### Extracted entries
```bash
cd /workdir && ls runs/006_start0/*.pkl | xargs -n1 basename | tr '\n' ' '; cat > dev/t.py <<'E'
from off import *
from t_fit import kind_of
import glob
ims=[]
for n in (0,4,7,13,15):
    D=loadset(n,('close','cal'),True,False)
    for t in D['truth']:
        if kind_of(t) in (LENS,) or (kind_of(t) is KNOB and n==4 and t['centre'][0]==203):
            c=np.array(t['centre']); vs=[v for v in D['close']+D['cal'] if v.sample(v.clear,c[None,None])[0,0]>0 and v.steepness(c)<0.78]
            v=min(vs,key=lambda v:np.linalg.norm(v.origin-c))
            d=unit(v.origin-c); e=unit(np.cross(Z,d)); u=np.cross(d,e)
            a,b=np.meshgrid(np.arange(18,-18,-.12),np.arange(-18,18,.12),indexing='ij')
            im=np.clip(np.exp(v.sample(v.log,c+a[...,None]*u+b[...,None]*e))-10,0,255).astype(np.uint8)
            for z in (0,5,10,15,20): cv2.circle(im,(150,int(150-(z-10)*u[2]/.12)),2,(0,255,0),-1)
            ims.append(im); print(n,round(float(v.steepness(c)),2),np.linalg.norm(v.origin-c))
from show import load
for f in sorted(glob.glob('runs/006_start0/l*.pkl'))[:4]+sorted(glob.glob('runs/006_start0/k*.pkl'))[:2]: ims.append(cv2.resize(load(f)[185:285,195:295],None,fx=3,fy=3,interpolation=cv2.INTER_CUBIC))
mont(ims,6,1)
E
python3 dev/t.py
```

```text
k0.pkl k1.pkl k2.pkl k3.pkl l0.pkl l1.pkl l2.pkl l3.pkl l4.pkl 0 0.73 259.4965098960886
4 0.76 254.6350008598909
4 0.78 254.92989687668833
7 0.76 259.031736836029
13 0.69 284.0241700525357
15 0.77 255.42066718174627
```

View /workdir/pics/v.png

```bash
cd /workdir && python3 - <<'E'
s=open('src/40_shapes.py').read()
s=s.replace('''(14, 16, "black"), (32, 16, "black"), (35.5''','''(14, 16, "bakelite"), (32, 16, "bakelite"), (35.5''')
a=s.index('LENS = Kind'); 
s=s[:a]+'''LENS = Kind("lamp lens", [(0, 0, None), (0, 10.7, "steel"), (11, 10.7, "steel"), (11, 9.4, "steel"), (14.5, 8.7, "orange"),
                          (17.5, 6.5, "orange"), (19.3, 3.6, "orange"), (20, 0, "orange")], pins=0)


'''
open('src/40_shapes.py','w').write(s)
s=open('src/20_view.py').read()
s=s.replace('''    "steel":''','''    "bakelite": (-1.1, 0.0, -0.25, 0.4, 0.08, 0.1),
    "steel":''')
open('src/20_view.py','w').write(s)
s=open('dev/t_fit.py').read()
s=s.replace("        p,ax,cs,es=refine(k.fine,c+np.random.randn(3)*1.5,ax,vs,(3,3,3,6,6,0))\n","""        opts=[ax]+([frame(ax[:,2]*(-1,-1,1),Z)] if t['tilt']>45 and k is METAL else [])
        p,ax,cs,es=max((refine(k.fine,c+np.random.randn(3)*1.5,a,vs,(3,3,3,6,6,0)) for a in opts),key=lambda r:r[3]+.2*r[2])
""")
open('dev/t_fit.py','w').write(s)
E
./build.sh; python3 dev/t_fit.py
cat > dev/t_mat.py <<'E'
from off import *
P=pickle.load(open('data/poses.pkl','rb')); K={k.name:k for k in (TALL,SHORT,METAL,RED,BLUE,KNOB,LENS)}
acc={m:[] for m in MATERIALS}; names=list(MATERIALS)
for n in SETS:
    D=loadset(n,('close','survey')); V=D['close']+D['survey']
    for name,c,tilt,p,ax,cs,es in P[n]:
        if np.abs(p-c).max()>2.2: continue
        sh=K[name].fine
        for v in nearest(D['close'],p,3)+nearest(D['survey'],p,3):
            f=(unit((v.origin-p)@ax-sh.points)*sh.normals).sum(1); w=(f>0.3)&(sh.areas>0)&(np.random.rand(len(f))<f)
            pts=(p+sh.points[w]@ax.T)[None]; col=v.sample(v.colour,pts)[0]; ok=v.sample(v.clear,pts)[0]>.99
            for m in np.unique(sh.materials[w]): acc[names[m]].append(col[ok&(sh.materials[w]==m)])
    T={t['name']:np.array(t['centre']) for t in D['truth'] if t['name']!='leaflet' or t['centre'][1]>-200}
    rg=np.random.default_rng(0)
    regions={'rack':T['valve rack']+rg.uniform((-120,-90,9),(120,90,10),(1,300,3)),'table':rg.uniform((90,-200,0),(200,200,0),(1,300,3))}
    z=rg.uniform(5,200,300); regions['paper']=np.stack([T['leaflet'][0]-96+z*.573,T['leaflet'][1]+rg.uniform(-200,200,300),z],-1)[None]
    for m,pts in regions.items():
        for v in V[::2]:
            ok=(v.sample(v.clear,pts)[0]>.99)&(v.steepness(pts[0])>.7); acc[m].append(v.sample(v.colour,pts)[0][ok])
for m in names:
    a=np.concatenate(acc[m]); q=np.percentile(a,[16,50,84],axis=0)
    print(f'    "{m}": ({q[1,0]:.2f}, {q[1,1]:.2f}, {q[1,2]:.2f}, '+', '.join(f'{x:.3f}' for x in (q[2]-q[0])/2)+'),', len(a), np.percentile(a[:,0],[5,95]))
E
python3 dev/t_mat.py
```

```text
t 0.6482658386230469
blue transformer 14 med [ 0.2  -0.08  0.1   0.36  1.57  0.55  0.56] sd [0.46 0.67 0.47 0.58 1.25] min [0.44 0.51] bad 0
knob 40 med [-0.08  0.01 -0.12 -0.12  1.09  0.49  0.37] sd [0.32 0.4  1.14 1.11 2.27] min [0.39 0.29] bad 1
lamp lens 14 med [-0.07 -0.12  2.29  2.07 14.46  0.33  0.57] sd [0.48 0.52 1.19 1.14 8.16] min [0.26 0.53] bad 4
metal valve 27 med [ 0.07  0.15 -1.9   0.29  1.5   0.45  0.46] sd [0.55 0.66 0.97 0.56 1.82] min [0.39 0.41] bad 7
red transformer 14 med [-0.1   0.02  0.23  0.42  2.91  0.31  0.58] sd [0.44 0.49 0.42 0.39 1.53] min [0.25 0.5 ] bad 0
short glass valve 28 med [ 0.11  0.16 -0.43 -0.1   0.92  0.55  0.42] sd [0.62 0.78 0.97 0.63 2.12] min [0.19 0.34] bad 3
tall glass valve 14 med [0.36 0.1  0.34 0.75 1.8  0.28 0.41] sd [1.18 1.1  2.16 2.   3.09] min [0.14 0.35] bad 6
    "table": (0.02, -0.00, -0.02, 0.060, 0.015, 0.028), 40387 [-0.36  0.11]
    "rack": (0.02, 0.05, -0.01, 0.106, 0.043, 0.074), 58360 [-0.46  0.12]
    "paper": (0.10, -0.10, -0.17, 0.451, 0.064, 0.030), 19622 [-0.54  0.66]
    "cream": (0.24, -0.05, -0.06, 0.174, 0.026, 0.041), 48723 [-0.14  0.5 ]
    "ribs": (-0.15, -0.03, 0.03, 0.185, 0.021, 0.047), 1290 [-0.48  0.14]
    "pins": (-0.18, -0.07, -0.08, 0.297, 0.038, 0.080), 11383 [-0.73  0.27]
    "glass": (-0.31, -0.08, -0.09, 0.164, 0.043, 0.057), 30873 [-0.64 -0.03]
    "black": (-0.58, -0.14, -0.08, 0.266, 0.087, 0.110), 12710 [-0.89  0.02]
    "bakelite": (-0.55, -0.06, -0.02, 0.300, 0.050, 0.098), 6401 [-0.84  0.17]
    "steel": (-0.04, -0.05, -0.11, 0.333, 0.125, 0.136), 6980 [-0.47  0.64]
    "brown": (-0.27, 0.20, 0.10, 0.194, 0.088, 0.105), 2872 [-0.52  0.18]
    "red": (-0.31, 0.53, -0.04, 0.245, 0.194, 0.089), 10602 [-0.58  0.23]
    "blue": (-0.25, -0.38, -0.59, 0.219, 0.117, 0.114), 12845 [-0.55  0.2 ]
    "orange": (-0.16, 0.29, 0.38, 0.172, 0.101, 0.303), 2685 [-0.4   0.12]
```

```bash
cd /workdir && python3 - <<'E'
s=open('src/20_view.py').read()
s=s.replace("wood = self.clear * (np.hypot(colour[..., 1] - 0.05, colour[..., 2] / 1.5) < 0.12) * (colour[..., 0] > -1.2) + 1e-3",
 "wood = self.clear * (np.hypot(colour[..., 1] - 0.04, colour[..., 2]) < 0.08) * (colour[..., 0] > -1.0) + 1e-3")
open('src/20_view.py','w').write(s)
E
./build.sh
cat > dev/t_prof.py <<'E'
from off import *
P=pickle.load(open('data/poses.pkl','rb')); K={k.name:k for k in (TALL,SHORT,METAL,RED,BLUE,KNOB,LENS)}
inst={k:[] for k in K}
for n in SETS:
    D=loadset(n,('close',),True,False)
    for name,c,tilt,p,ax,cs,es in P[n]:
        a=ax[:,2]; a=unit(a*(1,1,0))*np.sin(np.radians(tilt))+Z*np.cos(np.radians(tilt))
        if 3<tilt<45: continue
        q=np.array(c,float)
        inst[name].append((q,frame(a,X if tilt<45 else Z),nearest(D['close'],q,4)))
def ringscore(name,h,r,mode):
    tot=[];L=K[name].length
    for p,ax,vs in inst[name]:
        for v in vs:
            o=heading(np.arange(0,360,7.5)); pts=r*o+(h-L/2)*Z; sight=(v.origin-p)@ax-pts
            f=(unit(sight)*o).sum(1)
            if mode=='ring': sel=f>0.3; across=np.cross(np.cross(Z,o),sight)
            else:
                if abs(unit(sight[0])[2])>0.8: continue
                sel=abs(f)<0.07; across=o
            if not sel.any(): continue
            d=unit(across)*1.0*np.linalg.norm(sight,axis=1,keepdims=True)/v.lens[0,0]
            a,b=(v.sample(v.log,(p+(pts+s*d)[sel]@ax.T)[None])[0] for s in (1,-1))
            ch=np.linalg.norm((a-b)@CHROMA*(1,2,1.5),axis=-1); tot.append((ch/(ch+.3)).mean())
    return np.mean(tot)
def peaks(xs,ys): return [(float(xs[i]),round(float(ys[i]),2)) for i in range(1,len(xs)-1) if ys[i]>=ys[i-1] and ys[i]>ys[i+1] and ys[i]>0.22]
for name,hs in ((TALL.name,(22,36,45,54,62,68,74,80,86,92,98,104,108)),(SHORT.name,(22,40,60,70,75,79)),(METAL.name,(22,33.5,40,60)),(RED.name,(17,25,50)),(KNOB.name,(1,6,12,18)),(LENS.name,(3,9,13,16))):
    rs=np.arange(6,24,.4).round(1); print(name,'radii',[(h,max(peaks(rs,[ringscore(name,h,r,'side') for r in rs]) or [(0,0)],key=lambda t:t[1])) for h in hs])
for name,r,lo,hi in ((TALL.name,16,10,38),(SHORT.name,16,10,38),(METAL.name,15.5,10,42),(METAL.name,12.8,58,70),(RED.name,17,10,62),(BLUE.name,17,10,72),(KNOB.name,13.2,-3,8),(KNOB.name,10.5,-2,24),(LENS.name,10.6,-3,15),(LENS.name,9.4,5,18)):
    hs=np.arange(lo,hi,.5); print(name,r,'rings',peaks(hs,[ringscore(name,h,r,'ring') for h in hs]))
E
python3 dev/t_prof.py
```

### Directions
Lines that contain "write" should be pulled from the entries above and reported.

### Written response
open('src/40_shapes.py','w').write(s)
open('src/20_view.py','w').write(s)
open('dev/t_fit.py','w').write(s)
open('src/20_view.py','w').write(s)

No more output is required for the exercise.